Gelombang protes masyarakat yang meluas akhirnya mendorong pemerintah menggelar musyawarah pada Jumat (3/7/2026) yang dihadiri unsur Muspika, pemerintah kecamatan, pemerintah desa, serta perwakilan masyarakat. Pertemuan itu menghasilkan kesepakatan penghentian sementara aktivitas di lokasi dan penutupan area hingga adanya kejelasan dari pihak pengelola serta hasil kajian instansi berwenang.
Namun, bagi masyarakat, penghentian sementara bukanlah jawaban atas persoalan yang sesungguhnya. Yang menjadi sorotan utama adalah lambannya respons pemerintah terhadap aspirasi warga. Publik menilai pemerintah seharusnya mampu mendeteksi dan menindaklanjuti laporan masyarakat sejak awal, bukan baru bereaksi setelah isu berkembang luas di media sosial.

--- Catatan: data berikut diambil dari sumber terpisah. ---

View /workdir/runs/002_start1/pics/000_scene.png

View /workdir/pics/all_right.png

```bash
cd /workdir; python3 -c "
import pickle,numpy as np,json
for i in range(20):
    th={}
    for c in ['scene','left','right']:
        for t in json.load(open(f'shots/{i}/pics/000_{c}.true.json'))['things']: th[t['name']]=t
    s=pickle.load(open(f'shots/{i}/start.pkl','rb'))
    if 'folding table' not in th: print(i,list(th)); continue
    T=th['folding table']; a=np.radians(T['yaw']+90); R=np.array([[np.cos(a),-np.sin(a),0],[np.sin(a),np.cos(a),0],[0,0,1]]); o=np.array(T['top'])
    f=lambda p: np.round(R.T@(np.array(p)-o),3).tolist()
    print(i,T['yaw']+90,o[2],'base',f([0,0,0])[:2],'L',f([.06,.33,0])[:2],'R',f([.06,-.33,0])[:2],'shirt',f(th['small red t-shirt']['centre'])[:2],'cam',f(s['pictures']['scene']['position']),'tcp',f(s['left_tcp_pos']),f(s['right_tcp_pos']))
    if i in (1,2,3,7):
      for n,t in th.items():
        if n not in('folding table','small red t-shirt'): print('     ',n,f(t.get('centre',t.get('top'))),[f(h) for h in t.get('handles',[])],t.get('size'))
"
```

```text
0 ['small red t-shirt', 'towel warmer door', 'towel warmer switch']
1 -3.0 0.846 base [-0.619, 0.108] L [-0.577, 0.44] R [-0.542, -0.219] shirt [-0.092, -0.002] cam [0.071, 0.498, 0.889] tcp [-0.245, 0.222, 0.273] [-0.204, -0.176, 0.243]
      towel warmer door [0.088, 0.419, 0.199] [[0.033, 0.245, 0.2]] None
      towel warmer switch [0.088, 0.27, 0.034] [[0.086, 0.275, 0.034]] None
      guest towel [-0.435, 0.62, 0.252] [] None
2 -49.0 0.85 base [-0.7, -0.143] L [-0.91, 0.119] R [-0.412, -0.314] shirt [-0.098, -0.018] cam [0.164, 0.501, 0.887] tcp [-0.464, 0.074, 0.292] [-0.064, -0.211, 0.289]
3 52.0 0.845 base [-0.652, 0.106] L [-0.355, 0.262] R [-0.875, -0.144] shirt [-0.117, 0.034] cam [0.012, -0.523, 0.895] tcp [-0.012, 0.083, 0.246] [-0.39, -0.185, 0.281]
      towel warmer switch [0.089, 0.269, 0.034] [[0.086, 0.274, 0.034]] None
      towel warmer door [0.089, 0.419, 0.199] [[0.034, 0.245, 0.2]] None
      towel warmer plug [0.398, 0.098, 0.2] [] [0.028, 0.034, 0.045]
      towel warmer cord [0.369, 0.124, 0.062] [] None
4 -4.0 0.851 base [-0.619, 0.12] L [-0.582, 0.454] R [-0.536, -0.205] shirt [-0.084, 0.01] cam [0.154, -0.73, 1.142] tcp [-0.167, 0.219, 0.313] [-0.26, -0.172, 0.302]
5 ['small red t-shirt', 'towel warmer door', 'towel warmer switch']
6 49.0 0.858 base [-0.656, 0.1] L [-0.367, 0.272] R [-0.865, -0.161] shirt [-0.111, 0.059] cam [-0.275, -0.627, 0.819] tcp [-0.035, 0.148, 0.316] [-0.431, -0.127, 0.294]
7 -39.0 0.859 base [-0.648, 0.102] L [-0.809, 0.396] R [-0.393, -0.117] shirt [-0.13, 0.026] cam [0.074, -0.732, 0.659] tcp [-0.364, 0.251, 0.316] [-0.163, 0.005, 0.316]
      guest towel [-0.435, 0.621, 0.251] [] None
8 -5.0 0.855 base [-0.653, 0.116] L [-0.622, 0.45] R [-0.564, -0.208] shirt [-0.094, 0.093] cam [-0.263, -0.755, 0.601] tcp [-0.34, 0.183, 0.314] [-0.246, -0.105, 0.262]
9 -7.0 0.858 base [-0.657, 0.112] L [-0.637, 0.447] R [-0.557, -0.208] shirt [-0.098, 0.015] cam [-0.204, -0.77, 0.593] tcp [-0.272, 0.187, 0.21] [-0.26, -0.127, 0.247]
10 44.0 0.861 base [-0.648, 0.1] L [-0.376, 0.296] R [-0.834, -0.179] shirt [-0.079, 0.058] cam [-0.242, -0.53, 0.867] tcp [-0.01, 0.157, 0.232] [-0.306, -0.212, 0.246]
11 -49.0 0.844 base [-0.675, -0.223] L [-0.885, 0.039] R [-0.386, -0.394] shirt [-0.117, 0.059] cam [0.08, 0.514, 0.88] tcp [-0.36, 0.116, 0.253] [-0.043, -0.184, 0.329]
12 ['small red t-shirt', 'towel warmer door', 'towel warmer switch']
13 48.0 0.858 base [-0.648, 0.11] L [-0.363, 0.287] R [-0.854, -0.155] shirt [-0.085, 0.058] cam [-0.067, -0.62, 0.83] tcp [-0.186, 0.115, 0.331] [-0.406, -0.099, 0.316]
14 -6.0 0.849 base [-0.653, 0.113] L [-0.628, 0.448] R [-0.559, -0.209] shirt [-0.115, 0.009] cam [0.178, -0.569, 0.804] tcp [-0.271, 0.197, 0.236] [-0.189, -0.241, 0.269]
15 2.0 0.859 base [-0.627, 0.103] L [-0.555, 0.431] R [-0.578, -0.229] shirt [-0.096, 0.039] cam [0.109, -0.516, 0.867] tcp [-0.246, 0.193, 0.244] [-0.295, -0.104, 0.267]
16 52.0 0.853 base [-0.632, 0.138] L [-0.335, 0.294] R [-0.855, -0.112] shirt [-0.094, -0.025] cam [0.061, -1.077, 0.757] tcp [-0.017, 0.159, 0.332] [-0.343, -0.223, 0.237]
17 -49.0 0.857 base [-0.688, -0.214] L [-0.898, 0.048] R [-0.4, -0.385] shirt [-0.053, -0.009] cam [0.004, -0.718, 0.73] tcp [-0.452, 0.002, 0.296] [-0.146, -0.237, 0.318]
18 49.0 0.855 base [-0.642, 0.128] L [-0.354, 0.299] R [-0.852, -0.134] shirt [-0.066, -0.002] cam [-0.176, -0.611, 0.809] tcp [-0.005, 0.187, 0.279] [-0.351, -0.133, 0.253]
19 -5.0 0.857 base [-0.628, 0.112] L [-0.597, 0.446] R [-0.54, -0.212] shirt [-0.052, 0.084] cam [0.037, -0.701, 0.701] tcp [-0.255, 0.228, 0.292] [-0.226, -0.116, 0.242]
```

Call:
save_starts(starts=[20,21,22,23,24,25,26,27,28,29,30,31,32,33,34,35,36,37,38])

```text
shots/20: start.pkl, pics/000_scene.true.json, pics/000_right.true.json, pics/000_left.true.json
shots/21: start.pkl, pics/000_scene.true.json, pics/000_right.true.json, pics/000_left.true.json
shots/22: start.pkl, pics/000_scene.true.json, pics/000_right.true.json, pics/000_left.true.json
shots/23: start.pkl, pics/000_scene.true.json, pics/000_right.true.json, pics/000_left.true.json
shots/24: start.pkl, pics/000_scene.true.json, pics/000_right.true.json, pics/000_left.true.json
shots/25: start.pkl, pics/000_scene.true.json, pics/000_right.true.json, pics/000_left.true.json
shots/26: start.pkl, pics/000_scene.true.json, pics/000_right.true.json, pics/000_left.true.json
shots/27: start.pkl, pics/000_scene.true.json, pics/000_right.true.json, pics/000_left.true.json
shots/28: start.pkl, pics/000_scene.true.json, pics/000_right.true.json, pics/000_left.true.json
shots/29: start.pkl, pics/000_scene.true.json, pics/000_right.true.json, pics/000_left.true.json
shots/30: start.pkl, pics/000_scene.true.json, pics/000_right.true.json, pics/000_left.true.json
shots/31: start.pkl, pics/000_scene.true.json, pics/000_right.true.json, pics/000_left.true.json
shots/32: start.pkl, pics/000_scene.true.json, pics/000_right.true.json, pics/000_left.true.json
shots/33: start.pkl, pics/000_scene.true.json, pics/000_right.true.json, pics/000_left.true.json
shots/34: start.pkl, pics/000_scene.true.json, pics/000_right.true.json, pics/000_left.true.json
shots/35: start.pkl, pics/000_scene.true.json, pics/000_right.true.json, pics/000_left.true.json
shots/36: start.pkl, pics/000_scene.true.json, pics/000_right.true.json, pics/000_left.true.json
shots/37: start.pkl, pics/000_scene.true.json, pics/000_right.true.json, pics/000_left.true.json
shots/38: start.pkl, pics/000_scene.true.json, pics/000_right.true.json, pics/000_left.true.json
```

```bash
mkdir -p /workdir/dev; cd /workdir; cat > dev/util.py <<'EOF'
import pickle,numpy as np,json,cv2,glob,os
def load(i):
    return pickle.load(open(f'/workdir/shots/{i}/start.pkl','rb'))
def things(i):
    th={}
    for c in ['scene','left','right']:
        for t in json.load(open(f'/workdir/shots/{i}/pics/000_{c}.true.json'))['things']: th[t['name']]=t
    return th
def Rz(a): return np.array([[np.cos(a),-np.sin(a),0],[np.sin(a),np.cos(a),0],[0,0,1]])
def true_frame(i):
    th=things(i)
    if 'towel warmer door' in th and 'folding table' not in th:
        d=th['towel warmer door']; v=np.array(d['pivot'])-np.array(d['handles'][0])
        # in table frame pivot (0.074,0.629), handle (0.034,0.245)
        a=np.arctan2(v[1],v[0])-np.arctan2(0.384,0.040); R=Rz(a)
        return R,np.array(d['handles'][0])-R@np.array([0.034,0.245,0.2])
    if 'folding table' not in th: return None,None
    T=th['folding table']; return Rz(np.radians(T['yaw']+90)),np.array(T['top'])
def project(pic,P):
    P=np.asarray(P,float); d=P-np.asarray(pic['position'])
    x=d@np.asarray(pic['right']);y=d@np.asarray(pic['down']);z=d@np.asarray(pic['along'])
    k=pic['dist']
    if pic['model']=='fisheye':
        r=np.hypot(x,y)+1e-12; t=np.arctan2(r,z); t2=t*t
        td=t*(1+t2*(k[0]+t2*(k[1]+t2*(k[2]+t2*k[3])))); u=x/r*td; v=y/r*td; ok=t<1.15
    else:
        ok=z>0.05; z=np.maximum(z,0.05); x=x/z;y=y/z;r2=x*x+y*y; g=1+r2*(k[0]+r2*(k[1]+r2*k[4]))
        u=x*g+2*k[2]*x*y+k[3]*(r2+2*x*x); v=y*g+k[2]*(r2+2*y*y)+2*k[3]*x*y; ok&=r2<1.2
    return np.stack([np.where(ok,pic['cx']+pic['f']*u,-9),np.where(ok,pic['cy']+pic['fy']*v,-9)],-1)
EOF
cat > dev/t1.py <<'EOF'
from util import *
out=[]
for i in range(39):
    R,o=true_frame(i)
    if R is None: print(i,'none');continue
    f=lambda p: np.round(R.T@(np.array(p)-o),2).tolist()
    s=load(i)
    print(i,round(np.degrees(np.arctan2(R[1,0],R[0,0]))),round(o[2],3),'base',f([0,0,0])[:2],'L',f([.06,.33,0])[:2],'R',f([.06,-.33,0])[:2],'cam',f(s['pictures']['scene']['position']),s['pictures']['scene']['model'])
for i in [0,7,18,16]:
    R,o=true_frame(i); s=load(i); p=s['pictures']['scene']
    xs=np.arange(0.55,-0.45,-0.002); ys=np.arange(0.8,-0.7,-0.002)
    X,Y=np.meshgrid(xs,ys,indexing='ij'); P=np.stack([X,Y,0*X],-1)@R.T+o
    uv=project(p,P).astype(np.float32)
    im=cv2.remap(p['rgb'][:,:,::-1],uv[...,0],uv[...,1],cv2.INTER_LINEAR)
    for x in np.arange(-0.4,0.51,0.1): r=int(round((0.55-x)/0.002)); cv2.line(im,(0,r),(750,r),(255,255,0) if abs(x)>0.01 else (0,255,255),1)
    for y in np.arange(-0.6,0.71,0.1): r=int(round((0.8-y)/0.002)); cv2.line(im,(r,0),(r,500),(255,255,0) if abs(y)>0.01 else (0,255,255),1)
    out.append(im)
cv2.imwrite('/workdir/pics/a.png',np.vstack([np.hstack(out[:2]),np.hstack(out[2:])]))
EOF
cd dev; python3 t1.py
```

«”Jangan sampai pemerintah baru bergerak ketika persoalan sudah viral. Tugas pemerintah adalah hadir sebelum konflik membesar, bukan setelah kepercayaan masyarakat mulai terkikis,” ungkap seorang warga yang meminta identitasnya dirahasiakan.»
Peristiwa ini menjadi alarm keras bagi seluruh pemerintah desa agar memperkuat fungsi pengawasan, meningkatkan komunikasi dengan masyarakat, serta membangun sistem pelayanan publik yang responsif. Pemerintah desa sebagai garda terdepan pelayanan masyarakat dituntut lebih peka terhadap setiap laporan, sekecil apa pun, karena kelalaian dapat memicu konflik sosial yang lebih luas.
Masyarakat kini mendesak pemerintah desa, pemerintah kecamatan, dan instansi teknis terkait melakukan evaluasi secara menyeluruh terhadap dugaan alih fungsi lahan tersebut. Seluruh proses harus dilakukan secara transparan, akuntabel, dan sesuai dengan ketentuan peraturan perundang-undangan yang berlaku agar tidak menimbulkan spekulasi di tengah masyarakat.
Kasus Singajaya menjadi pengingat bahwa kepercayaan publik tidak dibangun melalui respons setelah sebuah persoalan viral, melainkan melalui kehadiran pemerintah yang cepat, terbuka, dan berpihak pada kepentingan masyarakat sejak persoalan itu pertama kali muncul. Di era digital, viral memang mampu mempercepat perhatian, tetapi pemerintahan yang baik seharusnya bekerja berdasarkan tanggung jawab, bukan karena tekanan opini publik.